By Jack Nicas and Jay Greene
Google conquered internet search. It is having a tougher time
winning the rapidly growing cloud-computing industry.
Google is pitching potential corporate customers on its vast
network of computers and artificial-intelligence tools, and often
undercutting the prices of the two incumbents that dwarf it,
cloud-computing pioneer Amazon.com Inc. and corporate-tech veteran
Microsoft Corp.
But to catch those rivals, analysts say Google must build more
credibility among corporations wary of running their businesses on
the servers of an internet-search company with little experience
supporting the technology needs of big companies, other than its
own.
In response, Google has been expanding its sales, marketing and
customer-support staff in an effort to cater to traditional
industries.
But Google Cloud chief Diane Greene says the company's
technology, and not its business fundamentals, will help it
succeed. "The business-side stuff is not rocket science. It is
blocking and tackling," she said. "The part that is rocket science,
that's the part I like coming to the party with."
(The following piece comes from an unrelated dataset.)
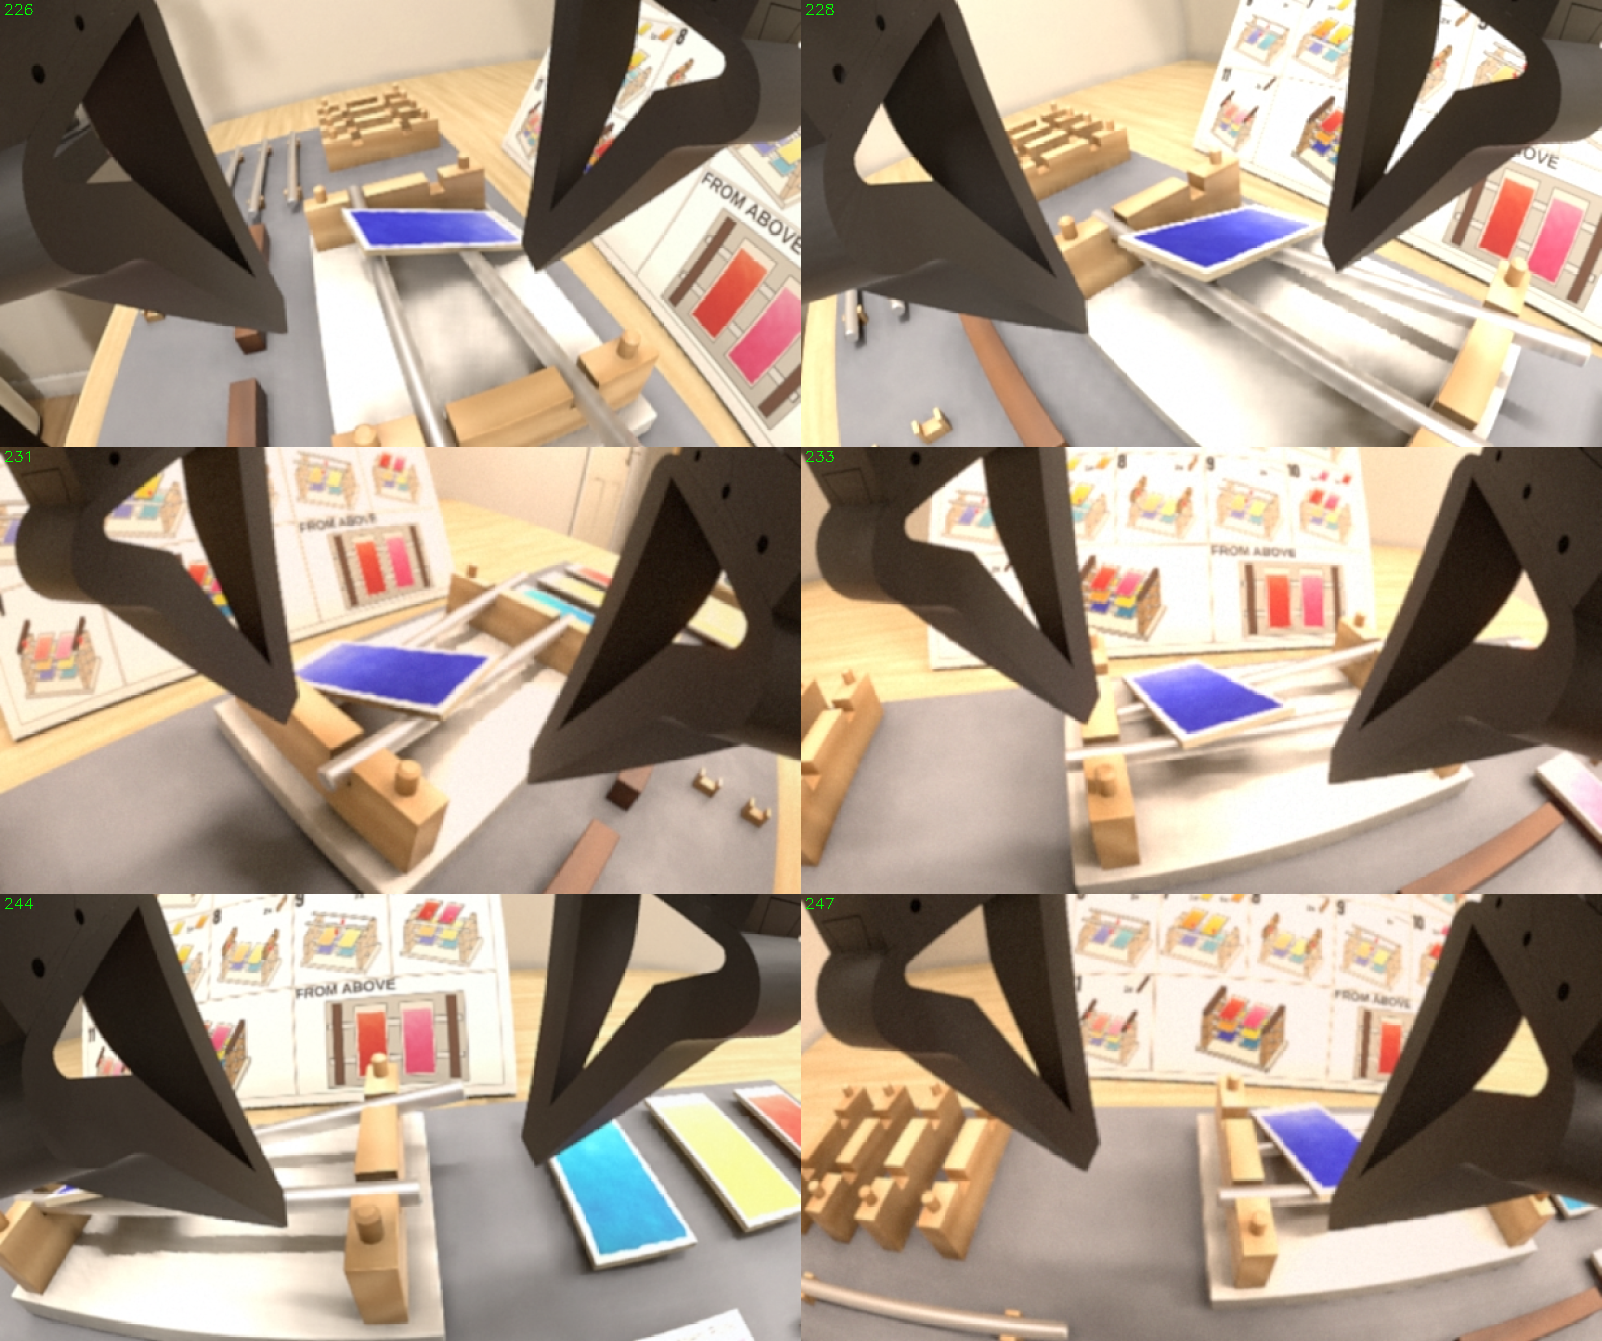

Google, a unit of Alphabet Inc., plans to tout its progress at
its cloud conference in San Francisco this week and announce new
customers, including global bank HSBC Holdings PLC. HSBC, which
also uses Amazon's cloud service, said it is using Google's
technology to improve its money-laundering detection, run
simulations and make complex calculations.
The shift to cloud computing threatens to displace billions of
dollars of tech spending as companies from corporate giants to hot
startups store their data and run their digital businesses on other
companies' computer servers.
Google faces an uphill battle against Amazon and Microsoft. The
industry juggernaut, Amazon Web Services, earned $12.22 billion in
cloud revenues last year, while Deutsche Bank estimates $2.42
billion for Microsoft's Azure cloud service and $900 million for
Google. Those numbers don't include sales of cloud-based
productivity tools, such as Microsoft's Office 365 and Google's
Gmail and Google Docs.
While both Microsoft and Google are expected to more than double
their cloud sales over the next two years, Microsoft will grow
faster than Google, despite its bigger size, Deutsche Bank
forecasts.
Ms. Greene said Google is gaining traction, winning most of the
time when competing with Amazon or Microsoft for new companies
moving to the cloud.
Amazon and Microsoft rebuff that suggestion. "We rarely see
(Google) among the last two finalists for big deals -- especially
when it comes to larger customers or enterprises," said Ariel
Kelman, vice president of marketing for AWS.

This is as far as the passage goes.